Positron Corporation, a molecular imaging and solutions company specializing in nuclear cardiology and a provider of Cardiac PET, has opened a cGMP ready (current good manufacturing practices) facility in Indiana for the manufacturing of both radioactive and non-radioactive pharmaceutical products and medical devices.
Positron said that the approximate 10,000 square foot facility, with room for expansion, contains ample clean room space and laboratory equipment to support the production of device support products for both industrial and medical use.
The products are expected to meet or exceed FDA current good manufacturing practices (cGMP’s), which allows the production of products under 510k’s, ANDA’s, NDA’s and IND’s, as well as, certified compounding products for pharmacy use.
John Zehner, COO of Positron, said: “The opening of this facility marks a significant milestone in Positron’s expansion into the consumables market that began with the acquisition of Dose Shield in 2008.

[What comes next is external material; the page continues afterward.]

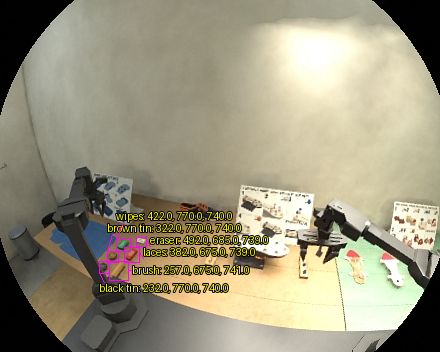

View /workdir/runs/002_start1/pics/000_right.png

“Radioactive and non-radioactive pharmaceutical products are a key component of our company’s growth strategy, the opening of such a facility affords us significant advantages in every aspect of our business, which enables us to remain competitive in the future.
“The opening of the manufacturing facility was critical to our plan, as we are equipped with the staff, equipment and space necessary to manufacture a variety of radioactive and non-radioactive pharmaceutical products. While the company’s plan is to focus on small batch, radioactive PET products, the facility will also be utilised to support current and future Positron equipment, as well as, expand into new markets.”
Positron product portfolio include the Attrius, a PET imaging device, Pulse, a SPECT imaging device, Nuclear Pharm-Assist, an automated radiopharmaceutical distribution device and Tech-Assist, a radiopharmaceutical injection shield.